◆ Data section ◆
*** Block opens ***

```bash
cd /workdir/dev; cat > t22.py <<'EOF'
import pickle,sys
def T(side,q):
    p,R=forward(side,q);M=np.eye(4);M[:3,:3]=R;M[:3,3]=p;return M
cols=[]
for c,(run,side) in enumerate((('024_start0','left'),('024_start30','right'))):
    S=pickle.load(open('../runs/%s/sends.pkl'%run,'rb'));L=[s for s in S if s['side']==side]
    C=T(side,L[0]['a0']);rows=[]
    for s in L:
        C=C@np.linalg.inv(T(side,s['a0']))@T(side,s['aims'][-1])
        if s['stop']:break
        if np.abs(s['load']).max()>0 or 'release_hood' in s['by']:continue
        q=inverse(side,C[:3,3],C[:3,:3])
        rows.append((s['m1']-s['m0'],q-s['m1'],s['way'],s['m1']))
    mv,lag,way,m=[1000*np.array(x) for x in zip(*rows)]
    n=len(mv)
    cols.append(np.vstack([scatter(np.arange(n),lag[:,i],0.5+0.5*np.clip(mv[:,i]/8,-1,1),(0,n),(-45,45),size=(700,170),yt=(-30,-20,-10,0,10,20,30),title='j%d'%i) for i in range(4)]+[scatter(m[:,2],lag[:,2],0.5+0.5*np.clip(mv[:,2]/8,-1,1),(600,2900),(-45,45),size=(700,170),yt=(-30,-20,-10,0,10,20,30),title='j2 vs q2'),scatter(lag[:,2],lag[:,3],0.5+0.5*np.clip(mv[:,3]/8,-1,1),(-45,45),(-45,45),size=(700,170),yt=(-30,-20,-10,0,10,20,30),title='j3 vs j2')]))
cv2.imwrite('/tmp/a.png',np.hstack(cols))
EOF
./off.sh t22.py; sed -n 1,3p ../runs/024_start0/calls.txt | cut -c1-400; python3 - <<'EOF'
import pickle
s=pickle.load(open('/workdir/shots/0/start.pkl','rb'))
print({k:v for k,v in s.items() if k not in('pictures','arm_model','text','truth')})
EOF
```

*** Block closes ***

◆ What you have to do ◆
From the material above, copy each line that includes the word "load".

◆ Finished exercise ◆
    S=pickle.load(open('../runs/%s/sends.pkl'%run,'rb'));L=[s for s in S if s['side']==side]
        if np.abs(s['load']).max()>0 or 'release_hood' in s['by']:continue
s=pickle.load(open('/workdir/shots/0/start.pkl','rb'))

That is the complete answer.